Antes de Paris houve Melbourne e depois haveria Nova Iorque, o sérvio usou os três sítios para ultrapassar o espanhol em número de majors e “os números são números”, isso é “indiscutível” para Nadal. “Ele é o melhor da história em títulos e nada há a discutir. Não me cai nenhum dente, nem tenho o ego tão grande para tentar mascarar a realidade”, assumiu de novo ao “AS”, dono da “má sorte” por ter “um corpo desta maneira” que tanto o lesionou recentemente, “mas isso também faz parte do desporto”. Sacudido de “qualquer tipo de frustração”, garante que “não vai tentar ser o que não é através de uma luta pessoal”.

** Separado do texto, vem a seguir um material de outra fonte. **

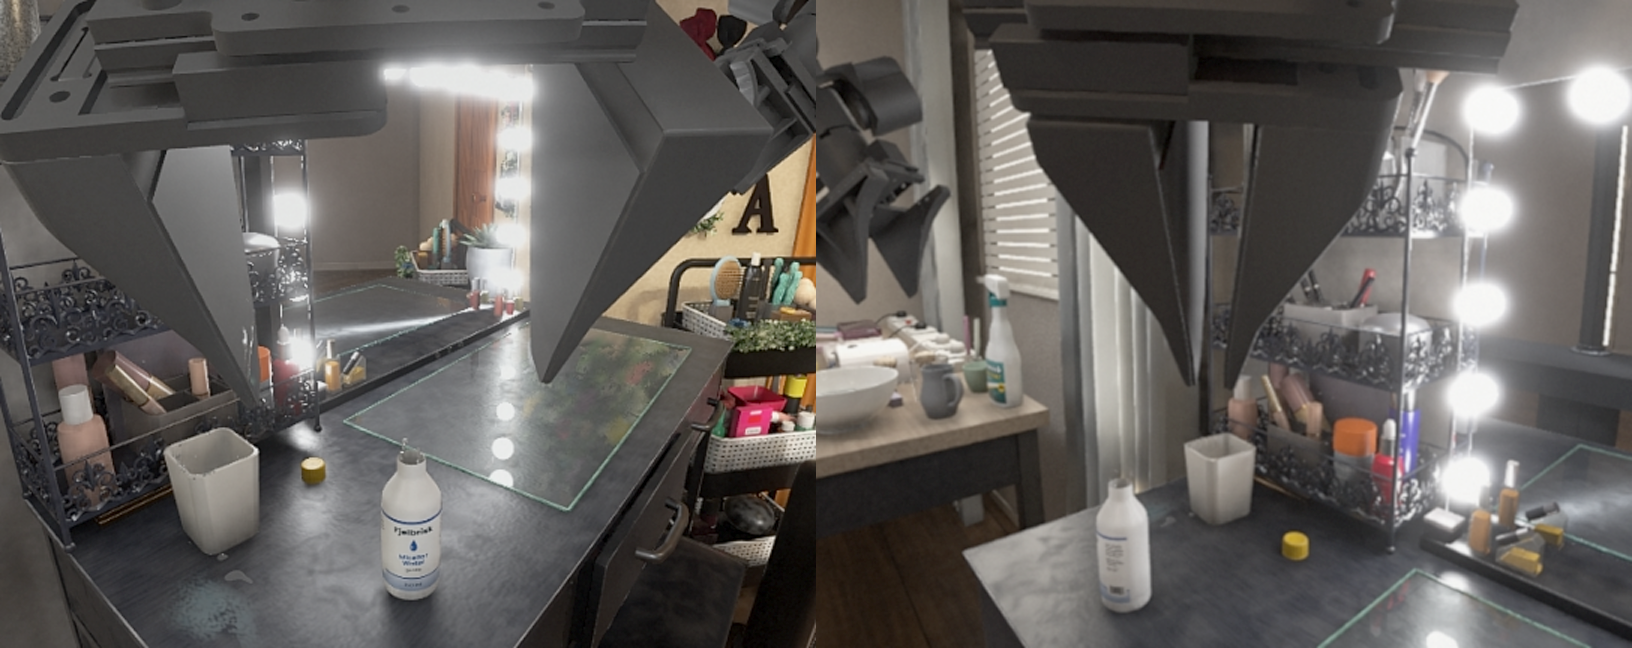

Rafa está em paz com a cantilena dos Grand Slams, reconhecendo que Djokovic vive tal sina “de forma mais intensa”.

Também perguntaram a Nadal se gostaria de ser treinador e “ninguém sabe o dia de amanhã”, questionaram se o golfe pode ser um escaparate competitivo após a sua reforma das raquetes, ele disse que vai continuar a “tomá-lo como um hóbi” e até o sondaram acerca de hipótese de quiçá ser presidente do Real Madrid lá mais para a frente. Sambando no palavreado das respostas, em todas redundou no mesmo - quem sabe, talvez, “não sei”. Sobre os Jogos Olímpicos, foi mais certo noutra hipotética visão: “Gostava de jogar pares com Carlos Alcaraz.” O resto é feito da nebulosidade que Rafa nutre, e ele sabe porquê:

“Também há a possibilidade de não recuperar e não voltar a jogar. Espero que não seja assim, mas tenho de ser realista, saber a dificuldade que encontro no dia a dia e vivê-la com naturalidade.”